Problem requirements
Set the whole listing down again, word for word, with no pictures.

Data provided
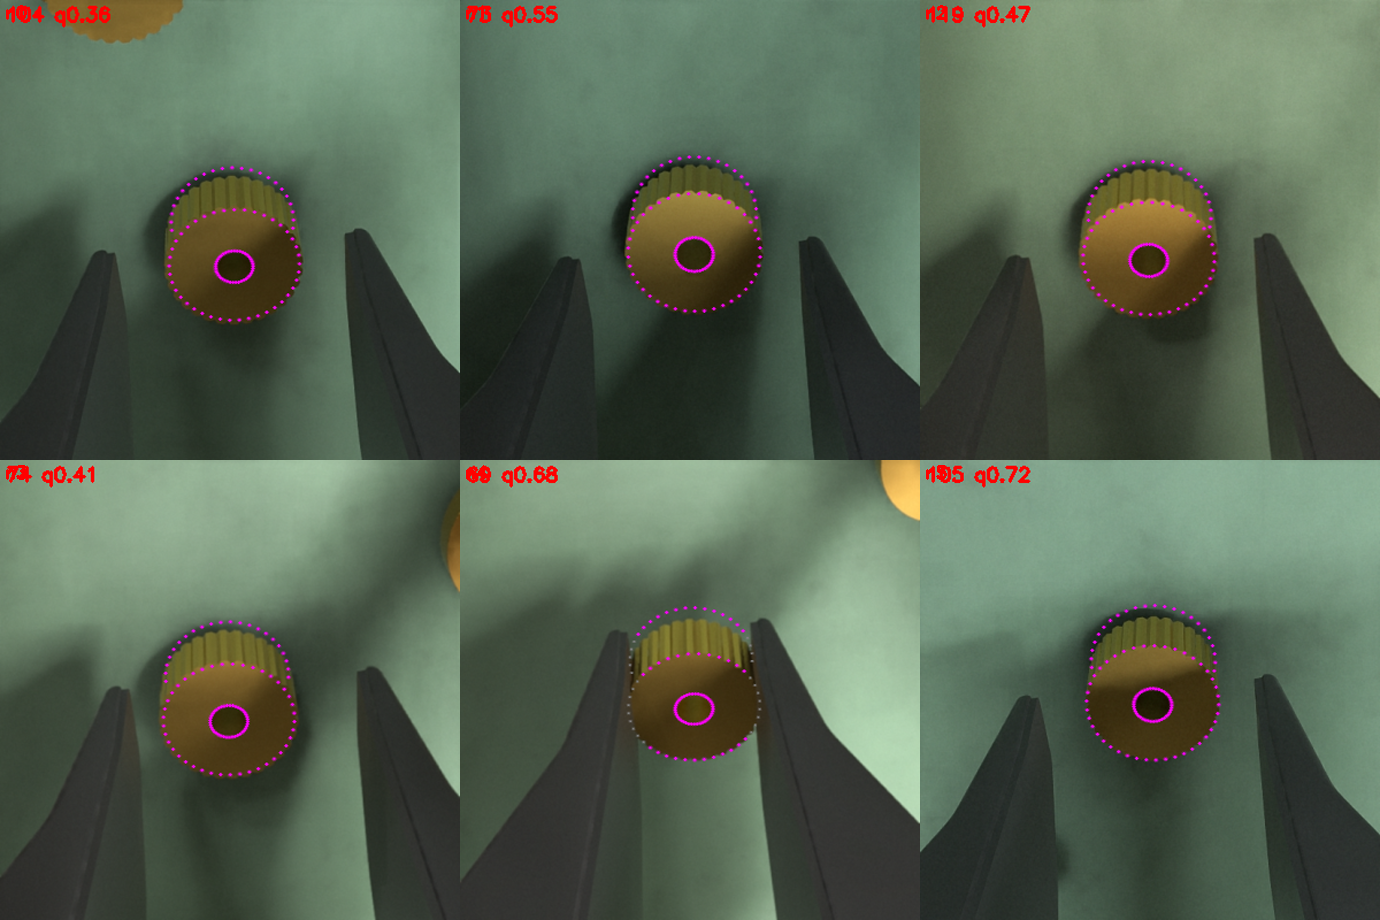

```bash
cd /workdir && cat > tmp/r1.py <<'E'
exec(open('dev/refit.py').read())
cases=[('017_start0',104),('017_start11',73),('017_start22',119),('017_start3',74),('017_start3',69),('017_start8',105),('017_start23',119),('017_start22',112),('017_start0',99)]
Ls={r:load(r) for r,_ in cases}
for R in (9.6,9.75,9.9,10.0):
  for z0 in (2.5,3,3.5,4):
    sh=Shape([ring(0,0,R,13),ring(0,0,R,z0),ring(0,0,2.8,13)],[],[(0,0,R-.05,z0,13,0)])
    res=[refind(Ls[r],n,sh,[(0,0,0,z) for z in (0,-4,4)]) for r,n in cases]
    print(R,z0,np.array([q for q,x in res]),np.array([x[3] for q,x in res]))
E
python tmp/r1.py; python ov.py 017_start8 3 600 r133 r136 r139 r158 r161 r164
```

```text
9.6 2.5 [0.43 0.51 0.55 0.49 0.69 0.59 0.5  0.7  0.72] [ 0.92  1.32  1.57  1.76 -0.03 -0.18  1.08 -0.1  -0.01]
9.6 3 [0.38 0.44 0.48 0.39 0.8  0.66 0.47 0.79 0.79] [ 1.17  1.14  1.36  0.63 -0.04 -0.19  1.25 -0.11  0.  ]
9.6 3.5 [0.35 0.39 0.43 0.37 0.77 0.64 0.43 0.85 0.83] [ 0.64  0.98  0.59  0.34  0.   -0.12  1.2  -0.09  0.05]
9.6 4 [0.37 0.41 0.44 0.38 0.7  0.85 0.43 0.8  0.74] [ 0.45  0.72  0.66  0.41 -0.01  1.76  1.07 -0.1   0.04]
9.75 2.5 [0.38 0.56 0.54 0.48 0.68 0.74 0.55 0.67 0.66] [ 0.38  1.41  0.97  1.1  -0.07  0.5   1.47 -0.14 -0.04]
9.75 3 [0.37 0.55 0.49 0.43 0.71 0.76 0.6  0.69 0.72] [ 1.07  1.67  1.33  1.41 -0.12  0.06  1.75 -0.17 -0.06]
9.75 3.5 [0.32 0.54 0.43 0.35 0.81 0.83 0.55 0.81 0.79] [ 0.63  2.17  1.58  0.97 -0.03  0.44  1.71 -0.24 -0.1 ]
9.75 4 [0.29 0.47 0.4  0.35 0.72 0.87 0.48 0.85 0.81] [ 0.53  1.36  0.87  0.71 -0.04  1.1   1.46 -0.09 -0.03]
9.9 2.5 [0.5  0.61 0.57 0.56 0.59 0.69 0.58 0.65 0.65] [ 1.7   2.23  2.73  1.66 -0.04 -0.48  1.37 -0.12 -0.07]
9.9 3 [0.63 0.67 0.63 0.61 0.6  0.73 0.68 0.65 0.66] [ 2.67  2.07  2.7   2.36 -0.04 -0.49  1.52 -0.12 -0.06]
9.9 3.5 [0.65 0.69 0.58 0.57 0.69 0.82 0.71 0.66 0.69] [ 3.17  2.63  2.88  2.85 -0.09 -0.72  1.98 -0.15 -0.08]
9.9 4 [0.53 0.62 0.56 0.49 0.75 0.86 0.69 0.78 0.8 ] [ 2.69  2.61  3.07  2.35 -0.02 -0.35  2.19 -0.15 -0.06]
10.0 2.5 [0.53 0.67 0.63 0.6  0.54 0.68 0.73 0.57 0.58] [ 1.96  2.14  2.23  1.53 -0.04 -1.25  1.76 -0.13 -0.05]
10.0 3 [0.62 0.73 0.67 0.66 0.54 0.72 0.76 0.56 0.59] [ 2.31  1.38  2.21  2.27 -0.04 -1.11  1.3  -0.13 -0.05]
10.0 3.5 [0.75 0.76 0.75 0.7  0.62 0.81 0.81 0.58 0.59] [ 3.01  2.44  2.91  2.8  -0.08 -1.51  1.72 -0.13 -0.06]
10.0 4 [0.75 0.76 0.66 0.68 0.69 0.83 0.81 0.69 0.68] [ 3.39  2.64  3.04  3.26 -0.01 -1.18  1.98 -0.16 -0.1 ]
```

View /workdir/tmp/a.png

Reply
```bash
cd /workdir && cat > tmp/r1.py <<'E'
exec(open('dev/refit.py').read())
cases=[('017_start0',104),('017_start11',73),('017_start22',119),('017_start3',74),('017_start3',69),('017_start8',105),('017_start23',119),('017_start22',112),('017_start0',99)]
Ls={r:load(r) for r,_ in cases}
for R in (9.6,9.75,9.9,10.0):
  for z0 in (2.5,3,3.5,4):
    sh=Shape([ring(0,0,R,13),ring(0,0,R,z0),ring(0,0,2.8,13)],[],[(0,0,R-.05,z0,13,0)])
    res=[refind(Ls[r],n,sh,[(0,0,0,z) for z in (0,-4,4)]) for r,n in cases]
    print(R,z0,np.array([q for q,x in res]),np.array([x[3] for q,x in res]))
E
python tmp/r1.py; python ov.py 017_start8 3 600 r133 r136 r139 r158 r161 r164
```

```text
9.6 2.5 [0.43 0.51 0.55 0.49 0.69 0.59 0.5  0.7  0.72] [ 0.92  1.32  1.57  1.76 -0.03 -0.18  1.08 -0.1  -0.01]
9.6 3 [0.38 0.44 0.48 0.39 0.8  0.66 0.47 0.79 0.79] [ 1.17  1.14  1.36  0.63 -0.04 -0.19  1.25 -0.11  0.  ]
9.6 3.5 [0.35 0.39 0.43 0.37 0.77 0.64 0.43 0.85 0.83] [ 0.64  0.98  0.59  0.34  0.   -0.12  1.2  -0.09  0.05]
9.6 4 [0.37 0.41 0.44 0.38 0.7  0.85 0.43 0.8  0.74] [ 0.45  0.72  0.66  0.41 -0.01  1.76  1.07 -0.1   0.04]
9.75 2.5 [0.38 0.56 0.54 0.48 0.68 0.74 0.55 0.67 0.66] [ 0.38  1.41  0.97  1.1  -0.07  0.5   1.47 -0.14 -0.04]
9.75 3 [0.37 0.55 0.49 0.43 0.71 0.76 0.6  0.69 0.72] [ 1.07  1.67  1.33  1.41 -0.12  0.06  1.75 -0.17 -0.06]
9.75 3.5 [0.32 0.54 0.43 0.35 0.81 0.83 0.55 0.81 0.79] [ 0.63  2.17  1.58  0.97 -0.03  0.44  1.71 -0.24 -0.1 ]
9.75 4 [0.29 0.47 0.4  0.35 0.72 0.87 0.48 0.85 0.81] [ 0.53  1.36  0.87  0.71 -0.04  1.1   1.46 -0.09 -0.03]
9.9 2.5 [0.5  0.61 0.57 0.56 0.59 0.69 0.58 0.65 0.65] [ 1.7   2.23  2.73  1.66 -0.04 -0.48  1.37 -0.12 -0.07]
9.9 3 [0.63 0.67 0.63 0.61 0.6  0.73 0.68 0.65 0.66] [ 2.67  2.07  2.7   2.36 -0.04 -0.49  1.52 -0.12 -0.06]
9.9 3.5 [0.65 0.69 0.58 0.57 0.69 0.82 0.71 0.66 0.69] [ 3.17  2.63  2.88  2.85 -0.09 -0.72  1.98 -0.15 -0.08]
9.9 4 [0.53 0.62 0.56 0.49 0.75 0.86 0.69 0.78 0.8 ] [ 2.69  2.61  3.07  2.35 -0.02 -0.35  2.19 -0.15 -0.06]
10.0 2.5 [0.53 0.67 0.63 0.6  0.54 0.68 0.73 0.57 0.58] [ 1.96  2.14  2.23  1.53 -0.04 -1.25  1.76 -0.13 -0.05]
10.0 3 [0.62 0.73 0.67 0.66 0.54 0.72 0.76 0.56 0.59] [ 2.31  1.38  2.21  2.27 -0.04 -1.11  1.3  -0.13 -0.05]
10.0 3.5 [0.75 0.76 0.75 0.7  0.62 0.81 0.81 0.58 0.59] [ 3.01  2.44  2.91  2.8  -0.08 -1.51  1.72 -0.13 -0.06]
10.0 4 [0.75 0.76 0.66 0.68 0.69 0.83 0.81 0.69 0.68] [ 3.39  2.64  3.04  3.26 -0.01 -1.18  1.98 -0.16 -0.1 ]
```

View /workdir/tmp/a.png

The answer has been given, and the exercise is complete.